Песнопения. О творчестве Гии Канчели стр.142

И хотя основное настроение этого раздела предопределено авторской ремаркой “addolorando”, заключительное Largo di molto по-прежнему причастно традиционной для грузинского искусства беспредельности. Пока бьется сердце, не поздно начать все сначала, пусть сознавая, какой ценой придется оплатить каждую искру надежды, каждую попытку взлететь над обыденным.
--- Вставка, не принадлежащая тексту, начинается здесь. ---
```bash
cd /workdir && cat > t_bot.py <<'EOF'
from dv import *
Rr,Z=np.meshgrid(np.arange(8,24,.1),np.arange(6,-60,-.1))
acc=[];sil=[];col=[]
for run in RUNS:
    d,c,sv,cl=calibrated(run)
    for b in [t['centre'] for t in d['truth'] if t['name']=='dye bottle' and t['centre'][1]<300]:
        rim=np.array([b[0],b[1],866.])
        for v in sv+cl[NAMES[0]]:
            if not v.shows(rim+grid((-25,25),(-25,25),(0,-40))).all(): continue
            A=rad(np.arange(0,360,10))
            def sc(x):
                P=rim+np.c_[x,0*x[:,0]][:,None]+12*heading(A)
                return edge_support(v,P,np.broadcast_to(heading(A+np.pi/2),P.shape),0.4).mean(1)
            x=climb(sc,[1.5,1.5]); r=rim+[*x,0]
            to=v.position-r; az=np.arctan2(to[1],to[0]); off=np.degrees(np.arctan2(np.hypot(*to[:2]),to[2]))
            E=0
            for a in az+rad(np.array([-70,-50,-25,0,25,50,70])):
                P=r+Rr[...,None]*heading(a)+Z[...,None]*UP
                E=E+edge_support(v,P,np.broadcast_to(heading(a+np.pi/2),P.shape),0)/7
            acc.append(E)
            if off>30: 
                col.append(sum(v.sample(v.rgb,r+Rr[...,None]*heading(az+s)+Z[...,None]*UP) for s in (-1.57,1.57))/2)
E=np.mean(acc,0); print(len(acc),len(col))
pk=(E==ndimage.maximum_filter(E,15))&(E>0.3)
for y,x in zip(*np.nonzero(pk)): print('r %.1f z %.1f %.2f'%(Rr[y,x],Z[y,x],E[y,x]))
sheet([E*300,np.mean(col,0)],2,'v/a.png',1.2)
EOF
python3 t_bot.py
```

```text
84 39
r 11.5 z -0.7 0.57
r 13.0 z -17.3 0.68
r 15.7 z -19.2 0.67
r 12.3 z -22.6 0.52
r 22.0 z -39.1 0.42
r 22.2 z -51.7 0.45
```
Пути нехоженые И те, что пройдены,

Вас постиг я Сердечной болью:

К вершинам ведете ли,

В болоте ли вязнете.

Цель ваша одна —

Беспредельность.    (Г. Табидзе)

В начале пути перед художником расстилаются сотни дорог, и он свободен выбрать любую. Но стоит сделать первый шаг, как пространство выбора начинает сужаться, даже не в арифметической — в геометрической прогрессии. Особенно если гипертрофированное чувство профессиональной ответственности не позволяет выходить к исполнителям и публике с чем-то частным, несущественным, увлекаться сугубо техническими задачами. Если замысел подолгу обретает внутреннее обоснование, вызревает до той степени, когда уже невозможно не выплеснуть его вовне. Подобный метод работы выглядит сегодня .старомодным: в нем чудится что-то от романтической идеи предназначения, мессианского служения Искусству и даже от средневекового цехового ремесленничества. Но он дает одно явное, хотя, возможно, также обесцененное потоком массового производства творческое преимущество — отсутствие произведений неудачных, «проходных». Или — если воспользоваться словами Гиви Орджоникидзе — «открытость в будущее», «ощущение движения живой мысли, которая никогда не исчерпывает себя» (1, с. 29).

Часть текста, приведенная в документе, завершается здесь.